En équité, il n’y a pas lieu d’allouer une somme au titre de l’article 700 du code de procédure civile.
PAR CES MOTIFS
La Cour statuant publiquement, contradictoirement, par mise à disposition de l’arrêt au greffe de la Cour, les parties en ayant été préalablement avisées dans les conditions prévues au deuxième alinéa de l’article 450 du Code de procédure civile, après en avoir délibéré conformément à la loi,
Déclare parfait le désistement d’appel de la société Next Digital Print à l’égard de la société Metamark avec effet immédiat au 1er juillet 2024.
Déboute la société Metamark de sa demande de caducité de l’appel.
Infirme l’ordonnance de référé du 4 juin 2024 en ce qu’elle a débouté la société Next Digital Print de sa demande d’expertise.
La confirme dans le surplus de ses dispositions.
Statuant à nouveau,
Ordonne une mesure d’expertise et désigne M. [S] [C], [Adresse 3], Mèl : [Courriel 11], pour y procéder avec mission de :
— convoquer les parties, recueillir leurs explications, solliciter les pièces complémentaires apparaissant utiles au regard des explications et au besoin entendre tout sachant,
— vérifier l’existence des désordres allégués par la société Next Digital Print tels que résultant des courriers de réclamation et des constats d’huissier versés dans les présents débats,
— déterminer l’origine des désordres et la compatibilité des produits fournis par la société Euromédia,
— donner tous les éléments permettant d’apprécier les responsabilités encourues,
— décrire les travaux propres à remédier aux désordres, en évaluer le montant,
— indiquer tout élément paraissant utile à l’appréciation des préjudices de toutes natures,
Confie le contrôle de la mesure d’instruction au juge chargé de contrôler les mesures d’instruction du tribunal de commerce de Grenoble (article 964-2 du code de procédure civile)
Dit que l’expert rédigera un pré-rapport, répondra aux dires des parties et dressera rapport de ses opérations pour être déposé au tribunal de commerce de Grenoble avant le 30 septembre 2025 en un original après en avoir adressé un exemplaire à chacune des parties en cause.

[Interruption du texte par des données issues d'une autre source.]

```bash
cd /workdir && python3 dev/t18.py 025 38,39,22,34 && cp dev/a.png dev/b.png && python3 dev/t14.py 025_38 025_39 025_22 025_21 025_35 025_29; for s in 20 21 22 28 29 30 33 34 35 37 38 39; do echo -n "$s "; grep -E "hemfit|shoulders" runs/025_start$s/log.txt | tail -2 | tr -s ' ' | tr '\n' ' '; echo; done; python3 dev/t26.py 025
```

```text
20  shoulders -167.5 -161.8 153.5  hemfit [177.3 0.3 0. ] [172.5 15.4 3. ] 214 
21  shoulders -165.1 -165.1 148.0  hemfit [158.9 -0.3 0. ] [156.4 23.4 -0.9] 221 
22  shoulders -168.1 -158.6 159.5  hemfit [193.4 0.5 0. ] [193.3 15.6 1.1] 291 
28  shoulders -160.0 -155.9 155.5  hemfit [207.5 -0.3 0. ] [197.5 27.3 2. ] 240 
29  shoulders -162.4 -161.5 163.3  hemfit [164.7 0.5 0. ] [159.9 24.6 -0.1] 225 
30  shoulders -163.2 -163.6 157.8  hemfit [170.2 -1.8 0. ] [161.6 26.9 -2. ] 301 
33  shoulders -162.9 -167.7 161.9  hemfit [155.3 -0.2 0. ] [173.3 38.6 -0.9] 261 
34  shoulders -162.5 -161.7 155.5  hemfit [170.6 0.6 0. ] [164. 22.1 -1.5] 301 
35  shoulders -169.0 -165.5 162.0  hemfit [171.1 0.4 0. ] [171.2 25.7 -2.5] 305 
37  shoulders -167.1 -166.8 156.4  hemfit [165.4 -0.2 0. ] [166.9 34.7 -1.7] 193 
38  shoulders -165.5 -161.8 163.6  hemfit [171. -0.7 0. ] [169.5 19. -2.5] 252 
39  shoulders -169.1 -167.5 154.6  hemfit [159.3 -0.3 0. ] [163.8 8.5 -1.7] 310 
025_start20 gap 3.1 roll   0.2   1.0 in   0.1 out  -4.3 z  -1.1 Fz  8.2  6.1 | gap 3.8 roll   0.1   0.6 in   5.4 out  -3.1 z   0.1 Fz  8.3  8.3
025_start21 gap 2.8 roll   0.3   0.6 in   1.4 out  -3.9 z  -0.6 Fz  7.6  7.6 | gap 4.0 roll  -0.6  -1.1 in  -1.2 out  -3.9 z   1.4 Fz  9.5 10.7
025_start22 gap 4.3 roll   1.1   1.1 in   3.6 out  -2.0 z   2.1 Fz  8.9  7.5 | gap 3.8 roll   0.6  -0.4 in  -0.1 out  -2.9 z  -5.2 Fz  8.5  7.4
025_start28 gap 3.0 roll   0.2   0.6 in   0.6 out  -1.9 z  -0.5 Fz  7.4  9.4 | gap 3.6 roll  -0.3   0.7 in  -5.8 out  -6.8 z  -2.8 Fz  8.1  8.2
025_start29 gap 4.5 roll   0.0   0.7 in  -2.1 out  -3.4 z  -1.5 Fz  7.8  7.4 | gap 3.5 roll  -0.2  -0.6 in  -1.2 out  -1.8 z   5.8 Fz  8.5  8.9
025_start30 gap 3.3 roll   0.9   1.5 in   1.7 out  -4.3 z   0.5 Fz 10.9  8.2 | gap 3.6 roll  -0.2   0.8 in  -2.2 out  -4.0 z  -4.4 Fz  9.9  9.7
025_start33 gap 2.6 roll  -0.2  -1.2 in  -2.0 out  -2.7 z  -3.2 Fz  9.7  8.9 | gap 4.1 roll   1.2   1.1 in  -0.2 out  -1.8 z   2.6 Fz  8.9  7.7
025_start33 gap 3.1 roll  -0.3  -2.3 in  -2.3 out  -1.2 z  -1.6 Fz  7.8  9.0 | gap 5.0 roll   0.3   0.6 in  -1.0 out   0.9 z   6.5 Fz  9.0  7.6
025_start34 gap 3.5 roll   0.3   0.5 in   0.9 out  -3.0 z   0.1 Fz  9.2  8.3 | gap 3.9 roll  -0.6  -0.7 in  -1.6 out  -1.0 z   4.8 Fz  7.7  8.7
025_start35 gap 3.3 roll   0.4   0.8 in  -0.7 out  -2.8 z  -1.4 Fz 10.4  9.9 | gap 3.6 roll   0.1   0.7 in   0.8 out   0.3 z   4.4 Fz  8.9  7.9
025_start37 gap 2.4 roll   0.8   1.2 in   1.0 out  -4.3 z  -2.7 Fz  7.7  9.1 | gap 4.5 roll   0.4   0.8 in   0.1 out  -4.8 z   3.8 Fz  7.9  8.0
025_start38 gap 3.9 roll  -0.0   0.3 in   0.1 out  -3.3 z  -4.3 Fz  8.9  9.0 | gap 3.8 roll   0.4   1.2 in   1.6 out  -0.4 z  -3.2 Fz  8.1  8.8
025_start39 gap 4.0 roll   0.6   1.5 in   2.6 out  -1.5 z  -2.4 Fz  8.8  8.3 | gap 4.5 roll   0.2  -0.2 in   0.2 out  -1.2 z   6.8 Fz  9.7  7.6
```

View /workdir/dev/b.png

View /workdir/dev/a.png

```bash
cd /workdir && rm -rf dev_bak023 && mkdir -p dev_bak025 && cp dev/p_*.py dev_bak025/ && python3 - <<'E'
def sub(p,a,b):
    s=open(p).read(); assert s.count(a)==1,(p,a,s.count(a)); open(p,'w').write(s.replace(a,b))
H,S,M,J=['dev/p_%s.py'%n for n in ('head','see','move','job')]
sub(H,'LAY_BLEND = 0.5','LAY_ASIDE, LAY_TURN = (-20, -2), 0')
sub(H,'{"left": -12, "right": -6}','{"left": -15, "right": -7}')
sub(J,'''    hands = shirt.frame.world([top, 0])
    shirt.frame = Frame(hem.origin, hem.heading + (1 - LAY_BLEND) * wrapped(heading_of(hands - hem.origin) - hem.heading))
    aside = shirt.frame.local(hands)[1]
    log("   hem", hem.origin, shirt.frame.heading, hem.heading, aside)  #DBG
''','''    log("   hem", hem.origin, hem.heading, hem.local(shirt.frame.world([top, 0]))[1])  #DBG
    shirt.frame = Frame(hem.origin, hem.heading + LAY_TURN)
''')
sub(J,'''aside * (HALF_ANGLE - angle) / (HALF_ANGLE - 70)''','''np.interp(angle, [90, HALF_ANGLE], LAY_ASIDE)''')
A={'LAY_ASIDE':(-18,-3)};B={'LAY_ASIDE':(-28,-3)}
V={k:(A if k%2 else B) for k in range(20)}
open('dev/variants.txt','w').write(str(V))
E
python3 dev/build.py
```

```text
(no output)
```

Fixe l’avance des frais d’expertise à valoir sur le montant des honoraires de l’expert à la somme de 3.000 euros qui sera consignée au greffe du tribunal de commerce de Grenoble par la société Next Digital Print avant le 7 mars 2025.
Dit qu’à défaut de consignation de la provision dans le délai imparti la désignation de l’expert sera caduque.
Dit que lors de la première réunion l’expert dressera un programme de ses investigations, fixera un calendrier précis de ses opérations et évaluera d’une manière aussi détaillée que possible le montant prévisible de ses honoraires et de ses débours.
Dit que l’expert tiendra le juge chargé du contrôle de l’expertise informé de l’avancement de ses opérations et le saisira de toute difficulté y afférente, notamment sur les raisons d’un éventuel retard dans le dépôt du rapport.
Dit qu’à l’issue de ses opérations, l’expert adressera aux parties un projet de sa demande de recouvrement d’honoraires et débours, en même temps qu’il l’adressera au magistrat taxateur.
Dit que les parties disposeront, à réception de ce projet, d’un délai de 15 jours pour faire valoir leurs observations sur cet état de frais, que ces observations seront adressées au magistrat taxateur afin de débat contradictoire préalablement à l’ordonnance de taxe.
Déclare irrecevable la demande de la société Euromédia tendant à rendre les opérations d’expertise communes et opposables à la société Metamark.
Condamne la société Next Digital Print aux entiers dépens d’appel.
Déboute les parties de leur demande formée au titre des frais irrépétibles d’appel.
Signé par Mme FIGUET, Présidente et par Mme RICHET, Greffière à laquelle la minute de la décision a été remise par le magistrat signataire.